Niamh Algar in Censor. Photograph: courtesy Sundance Institute

Censor | Cinema

Gary Raymond reviews Censor, the feature-length horror debut of writer-director Prano Bailey Bond, set during the apex of the Video Nasty controversy. 

There was a moment when watching Censor, the directorial feature debut of Prano Bailey Bond, when I realised I was watching a preview copy of a movie about a woman who watches preview copies of movies for a living, and it became immediately clear this particular movie would be indulging in a little playful interactive fun with its viewer. Few people watching would be doing so with a pirate-proofing disclaimer emblazoned across the bottom of the screen, of course, but in this instance, it got me thinking. It got me thinking that a critic and a censor might man the same battlements for a filmmaker, the one that needs to be navigated for the artistic vision of the director (in this case writer-director) to finally reach the public. Would it be that the critic’s interjection was half so influential, but the censor, particularly in the golden age of the early eighties, when Censor is set, when video nasties meant the job of censor was headline news, really did hold some power. A snip here, a snip there. It seems from the first five minutes or so that this will be the canvass on which Bailey Bond will explore this idea of creative control, and who gets to decide what is and isn’t available for public consumption. The censor has a say in the relationship between artist and consumer, artist and fan. The censors walk a delicate step across a thin blood red line. On the one side you have the libertarian horror fan, glutinous for gore and the power of the shock, and on the other side, represented here in flashes of audio and visual, the puritanical naysayers like Mary Whitehouse and Margaret Thatcher. In between, you have a host of interesting characters, including the tabloid press and the auteurs who believe the graphic rape of a female character on screen is some bold artistic statement. Censor flashes a swift lens across all these facets with a smart eye and an intelligent, lean script, but also does well to remember that this is a film about a woman losing her mind.

There’s some fun to be had with the subject of the debates around video nasties at the time. Early on, some truly disgusting scenes, some cut, some passed through, are described in delicious throwaway detail by the beige bureaucrats of the BBFC. It’s a shame this smart comedic strand doesn’t stick it out. Censor is a well-made, clever piece of work, but it could have done with some lightness of touch as the world carefully constructed by Baily Bond unravels for her protagonist. It loses its sense of humour the deeper it gets into the darkness of its psychological horror. And the deeper into that it gets, the less convincing it is as a horror movie. Hats off to its homages – Driller Killer is the standard bearer for the video nasty with a lingering clip, but there’s a nod at Fulci here, a fleshy wink at Cronenberg over there, of course a bit of Argento, James Bryan, and the Italian cannibal directors – but Censor is a better movie on the politics than it is on the shocks. (There is one particular death scene involving an award statue that doesn’t quite pack the punch it might have done). That it delivers a wild and axe-y ending is satisfying to an extent, but it’s perhaps a little too roughly cut (the ultimate homage?) to totally make sense. But there’s nothing wrong with a movie that demands repeat viewings, and Censor is undoubtedly one of them.

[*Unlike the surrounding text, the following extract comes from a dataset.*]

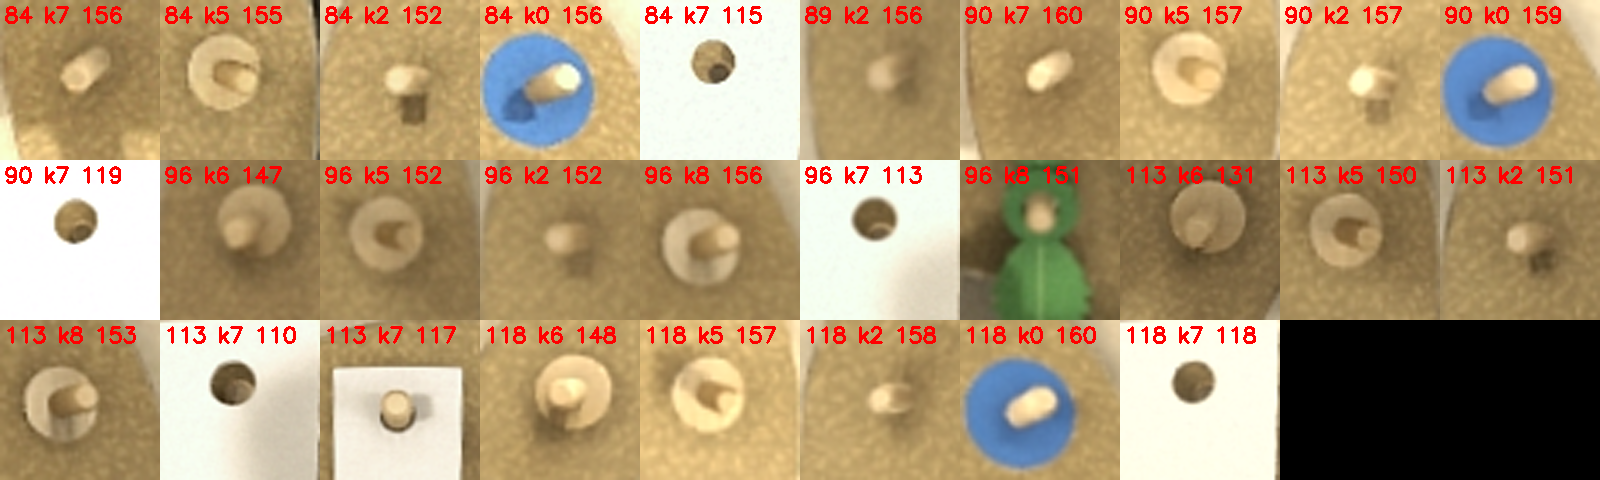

That Niamh Algar’s Enid will find herself in a maddening, grizzly climactic scenario is never in doubt (Algar is utterly excellent throughout – chilling and completely sympathetic). You don’t need to be versed in the lore of the horror movie to know where this is going. Enid is focussed, emotionally isolated, never having got over the mysterious disappearance of her sister when they were kids. Just as her parents inform Enid that they are officially declaring Nina dead, she is scheduled in to evaluate a shocker from an enigmatic and prolific director which appears, at least at first, to have recreated the circumstances of Nina’s demise in the form of a cheap video nasty. Enid becomes convinced the actress screaming and flinging herself through the movie is in fact her sister, now all grown up and beckoning Enid through the screen to come reclaim her from whatever her fate may have been all those years ago. And so, Enid’s life, and hair, begins to unravel.

That Censor doesn’t head where you might expect it is a good thing, but also feels like something of a missed opportunity for a resounding note of cinematic resolution. But the journey, the slide, is worth the ticket price. The breaking of the fourth wall is more than just a tease, and the shifting aspect ratio never oversteps into the eyeline enough to spoil the effect it has on shifting from a third person perspective to, presumably, Enid’s own deranged mind’s view.

Censor is an extremely well-crafted piece of work, made by someone who at least knows their eggs when it comes to video nasties, even if the film doesn’t necessarily scream a love for this admittedly hard-to-love genre. Bailey Bond has a good hold of the component parts, and it’s so easy to see how this could have all come up as an unholy mess. But the direction is confident, and Algar’s central performance is a much needed and wisely deployed steady hand, so that by the end, if you’re not entirely sure where you’ve landed, you can be sure those who made the film know exactly where they’ve dropped you off.

 

Gary Raymond is a novelist, critic, broadcaster, and editor of Wales Arts Review.